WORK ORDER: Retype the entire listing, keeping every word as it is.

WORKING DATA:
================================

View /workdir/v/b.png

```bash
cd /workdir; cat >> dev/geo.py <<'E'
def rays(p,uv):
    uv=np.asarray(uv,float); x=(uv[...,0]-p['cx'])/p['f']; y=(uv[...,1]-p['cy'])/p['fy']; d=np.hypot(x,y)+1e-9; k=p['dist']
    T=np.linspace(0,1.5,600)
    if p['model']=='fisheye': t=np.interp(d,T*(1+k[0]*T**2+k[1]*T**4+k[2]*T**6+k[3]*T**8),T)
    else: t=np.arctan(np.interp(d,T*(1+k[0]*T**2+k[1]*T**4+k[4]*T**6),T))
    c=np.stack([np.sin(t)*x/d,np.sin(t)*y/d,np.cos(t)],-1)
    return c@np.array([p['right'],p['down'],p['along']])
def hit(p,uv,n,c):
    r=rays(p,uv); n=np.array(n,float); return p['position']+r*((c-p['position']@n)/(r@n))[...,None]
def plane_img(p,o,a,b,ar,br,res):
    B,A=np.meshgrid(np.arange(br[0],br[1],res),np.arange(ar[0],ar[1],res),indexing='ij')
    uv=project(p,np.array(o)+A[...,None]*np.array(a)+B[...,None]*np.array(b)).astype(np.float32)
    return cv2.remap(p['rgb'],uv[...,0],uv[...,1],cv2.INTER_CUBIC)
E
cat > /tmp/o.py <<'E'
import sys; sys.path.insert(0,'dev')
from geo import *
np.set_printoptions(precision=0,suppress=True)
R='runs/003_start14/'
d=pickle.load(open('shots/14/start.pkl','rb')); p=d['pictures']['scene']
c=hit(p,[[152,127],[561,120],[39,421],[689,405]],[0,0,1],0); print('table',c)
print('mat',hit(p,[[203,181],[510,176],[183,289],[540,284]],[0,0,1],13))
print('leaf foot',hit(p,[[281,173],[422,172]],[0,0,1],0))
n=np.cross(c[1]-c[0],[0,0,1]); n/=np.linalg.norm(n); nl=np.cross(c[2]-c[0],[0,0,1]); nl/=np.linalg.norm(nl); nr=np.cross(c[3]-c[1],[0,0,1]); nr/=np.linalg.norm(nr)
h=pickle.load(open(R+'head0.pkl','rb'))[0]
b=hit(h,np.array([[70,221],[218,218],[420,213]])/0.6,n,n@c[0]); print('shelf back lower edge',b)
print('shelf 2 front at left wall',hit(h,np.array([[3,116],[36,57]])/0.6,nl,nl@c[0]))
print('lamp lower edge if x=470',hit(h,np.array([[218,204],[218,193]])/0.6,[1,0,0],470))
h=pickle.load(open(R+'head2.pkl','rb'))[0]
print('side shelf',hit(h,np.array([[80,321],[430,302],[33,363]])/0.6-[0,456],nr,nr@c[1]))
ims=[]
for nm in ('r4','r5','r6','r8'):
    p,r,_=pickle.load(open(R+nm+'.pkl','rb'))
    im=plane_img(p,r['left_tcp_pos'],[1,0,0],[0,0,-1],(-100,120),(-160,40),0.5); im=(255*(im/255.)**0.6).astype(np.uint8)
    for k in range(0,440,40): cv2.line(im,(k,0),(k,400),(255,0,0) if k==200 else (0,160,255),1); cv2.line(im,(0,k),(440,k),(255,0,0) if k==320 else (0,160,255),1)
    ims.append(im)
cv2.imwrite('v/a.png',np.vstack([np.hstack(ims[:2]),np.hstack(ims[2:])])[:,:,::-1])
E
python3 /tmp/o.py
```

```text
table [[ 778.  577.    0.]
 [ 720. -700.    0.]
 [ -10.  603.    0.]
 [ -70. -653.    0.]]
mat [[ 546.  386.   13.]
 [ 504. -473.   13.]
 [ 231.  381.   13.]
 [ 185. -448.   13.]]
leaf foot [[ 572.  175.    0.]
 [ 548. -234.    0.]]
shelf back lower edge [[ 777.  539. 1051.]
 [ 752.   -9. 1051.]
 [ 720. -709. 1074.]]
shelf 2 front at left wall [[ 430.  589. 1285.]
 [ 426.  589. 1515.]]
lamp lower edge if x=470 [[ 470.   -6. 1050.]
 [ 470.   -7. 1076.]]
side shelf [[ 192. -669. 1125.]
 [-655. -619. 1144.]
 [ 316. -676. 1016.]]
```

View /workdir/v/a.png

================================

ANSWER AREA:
View /workdir/v/b.png

```bash
cd /workdir; cat >> dev/geo.py <<'E'
def rays(p,uv):
    uv=np.asarray(uv,float); x=(uv[...,0]-p['cx'])/p['f']; y=(uv[...,1]-p['cy'])/p['fy']; d=np.hypot(x,y)+1e-9; k=p['dist']
    T=np.linspace(0,1.5,600)
    if p['model']=='fisheye': t=np.interp(d,T*(1+k[0]*T**2+k[1]*T**4+k[2]*T**6+k[3]*T**8),T)
    else: t=np.arctan(np.interp(d,T*(1+k[0]*T**2+k[1]*T**4+k[4]*T**6),T))
    c=np.stack([np.sin(t)*x/d,np.sin(t)*y/d,np.cos(t)],-1)
    return c@np.array([p['right'],p['down'],p['along']])
def hit(p,uv,n,c):
    r=rays(p,uv); n=np.array(n,float); return p['position']+r*((c-p['position']@n)/(r@n))[...,None]
def plane_img(p,o,a,b,ar,br,res):
    B,A=np.meshgrid(np.arange(br[0],br[1],res),np.arange(ar[0],ar[1],res),indexing='ij')
    uv=project(p,np.array(o)+A[...,None]*np.array(a)+B[...,None]*np.array(b)).astype(np.float32)
    return cv2.remap(p['rgb'],uv[...,0],uv[...,1],cv2.INTER_CUBIC)
E
cat > /tmp/o.py <<'E'
import sys; sys.path.insert(0,'dev')
from geo import *
np.set_printoptions(precision=0,suppress=True)
R='runs/003_start14/'
d=pickle.load(open('shots/14/start.pkl','rb')); p=d['pictures']['scene']
c=hit(p,[[152,127],[561,120],[39,421],[689,405]],[0,0,1],0); print('table',c)
print('mat',hit(p,[[203,181],[510,176],[183,289],[540,284]],[0,0,1],13))
print('leaf foot',hit(p,[[281,173],[422,172]],[0,0,1],0))
n=np.cross(c[1]-c[0],[0,0,1]); n/=np.linalg.norm(n); nl=np.cross(c[2]-c[0],[0,0,1]); nl/=np.linalg.norm(nl); nr=np.cross(c[3]-c[1],[0,0,1]); nr/=np.linalg.norm(nr)
h=pickle.load(open(R+'head0.pkl','rb'))[0]
b=hit(h,np.array([[70,221],[218,218],[420,213]])/0.6,n,n@c[0]); print('shelf back lower edge',b)
print('shelf 2 front at left wall',hit(h,np.array([[3,116],[36,57]])/0.6,nl,nl@c[0]))
print('lamp lower edge if x=470',hit(h,np.array([[218,204],[218,193]])/0.6,[1,0,0],470))
h=pickle.load(open(R+'head2.pkl','rb'))[0]
print('side shelf',hit(h,np.array([[80,321],[430,302],[33,363]])/0.6-[0,456],nr,nr@c[1]))
ims=[]
for nm in ('r4','r5','r6','r8'):
    p,r,_=pickle.load(open(R+nm+'.pkl','rb'))
    im=plane_img(p,r['left_tcp_pos'],[1,0,0],[0,0,-1],(-100,120),(-160,40),0.5); im=(255*(im/255.)**0.6).astype(np.uint8)
    for k in range(0,440,40): cv2.line(im,(k,0),(k,400),(255,0,0) if k==200 else (0,160,255),1); cv2.line(im,(0,k),(440,k),(255,0,0) if k==320 else (0,160,255),1)
    ims.append(im)
cv2.imwrite('v/a.png',np.vstack([np.hstack(ims[:2]),np.hstack(ims[2:])])[:,:,::-1])
E
python3 /tmp/o.py
```

```text
table [[ 778.  577.    0.]
 [ 720. -700.    0.]
 [ -10.  603.    0.]
 [ -70. -653.    0.]]
mat [[ 546.  386.   13.]
 [ 504. -473.   13.]
 [ 231.  381.   13.]
 [ 185. -448.   13.]]
leaf foot [[ 572.  175.    0.]
 [ 548. -234.    0.]]
shelf back lower edge [[ 777.  539. 1051.]
 [ 752.   -9. 1051.]
 [ 720. -709. 1074.]]
shelf 2 front at left wall [[ 430.  589. 1285.]
 [ 426.  589. 1515.]]
lamp lower edge if x=470 [[ 470.   -6. 1050.]
 [ 470.   -7. 1076.]]
side shelf [[ 192. -669. 1125.]
 [-655. -619. 1144.]
 [ 316. -676. 1016.]]
```

View /workdir/v/a.png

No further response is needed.